И тут заинтересовавшая его первоначально лингвистическая проблема неожиданно предстала перед ним в новом, пугающем варианте: если люди, которыми он правит, все же предпочитают, говоря о себе, употреблять местоимение первого лица в единственном числе, то, возможно, и он сам вправе говорить о себе “я”?! Быть может, это “я” и обозначает отдельного индивидуума, отличного от прочих? Быть может, именно это неприкрытое, единичное я” и есть ядро, затоптанное в мире бесчисленными “мы”?

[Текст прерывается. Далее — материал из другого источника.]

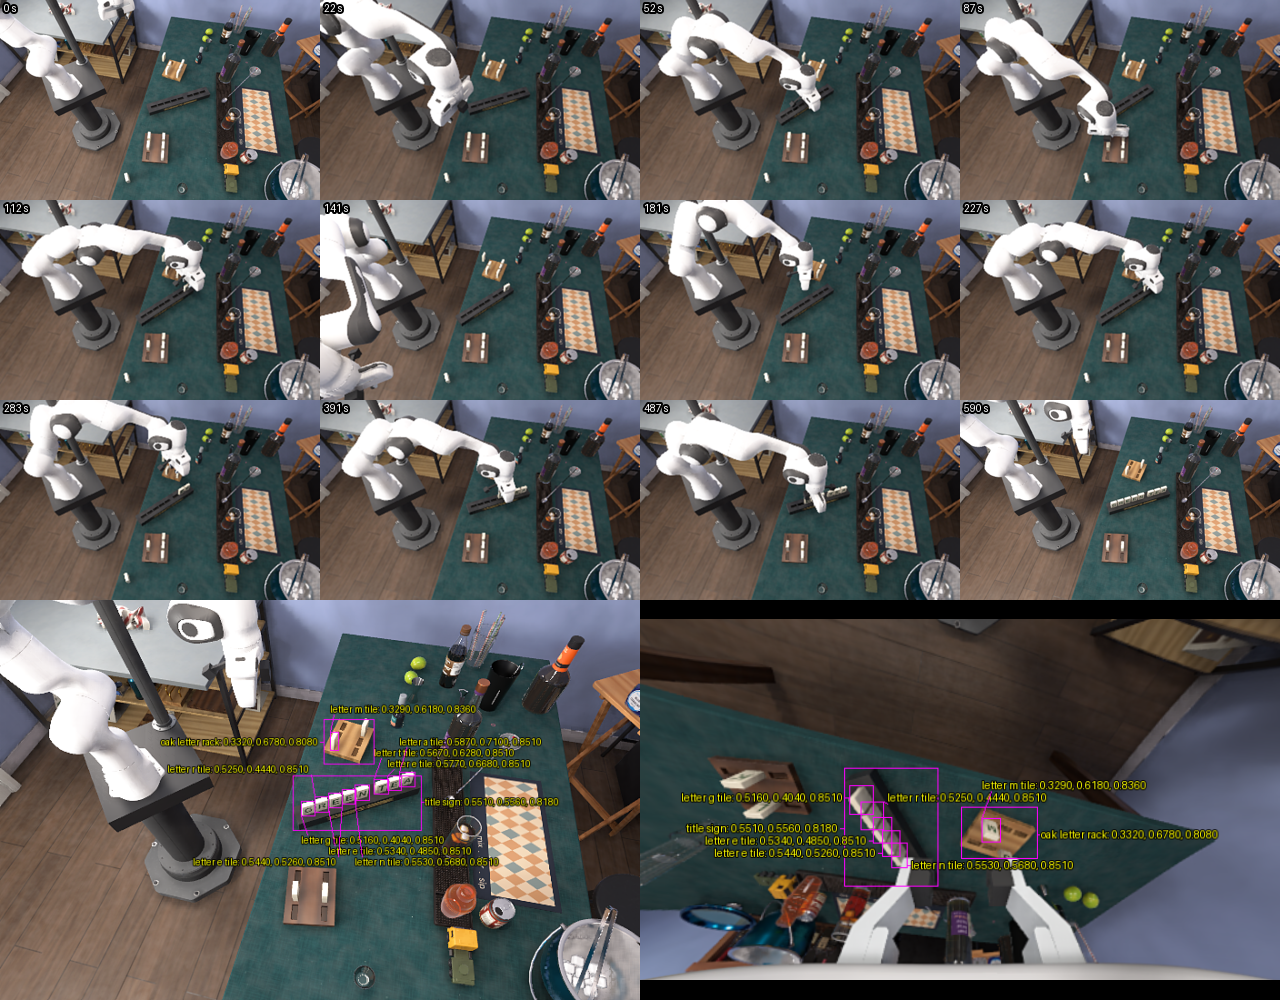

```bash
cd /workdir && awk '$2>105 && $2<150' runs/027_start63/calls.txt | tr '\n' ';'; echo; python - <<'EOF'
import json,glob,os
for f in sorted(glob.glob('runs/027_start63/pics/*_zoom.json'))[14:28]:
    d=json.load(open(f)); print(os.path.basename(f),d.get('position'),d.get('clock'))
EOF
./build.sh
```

Вопрос напугал его всерьез. Не знающий страха и поражений и, что греха таить, довольно тучный, он скакал на белом коне, направляясь домой, но от собственного вопроса ему стало не по себе. Той ночью проблема “я” не дала ему уснуть. Что он скажет Джодхе при встрече? И если он скажет “это я” или “я вернулся”, ответит ли она ему, употребив интимно-фамильярную форму, то самое “ты”, которое обычно употребляют при обращении к детям, возлюбленным или богам? И что тогда это будет означать? Что он для нее как дитя или как бог или он просто желанный возлюбленный, которого она создала силой своего воображения, подобно тому как создал ее он сам? Может статься, это малюсенькое словечко и является самым трогательным и самым возбуждающим словом в языке. “Я – робко, едва слышно прошептал он. – Я здесь. Я люблю тебя. Иди ко мне”.
На обратном пути его ждало еще одно, последнее, военное предприятие. Следовало примерно наказать некоего возомнившего о себе невесть что князька. Раздавить упрямца – правителя Кучх-Нахина, что на полуострове Катиявар. Правитель был молод, слишком говорлив, к тому же обладал великолепными усами (усы были гордостью императора, и он не желал иметь соперников по этой части). Глупый князек почему-то обожал говорить о свободе. “Свобода – для кого и от чего? – возмущался про себя Акбар. – Свобода – это сказка для детей, это забава для женщин. Ни один человек на земле не свободен”.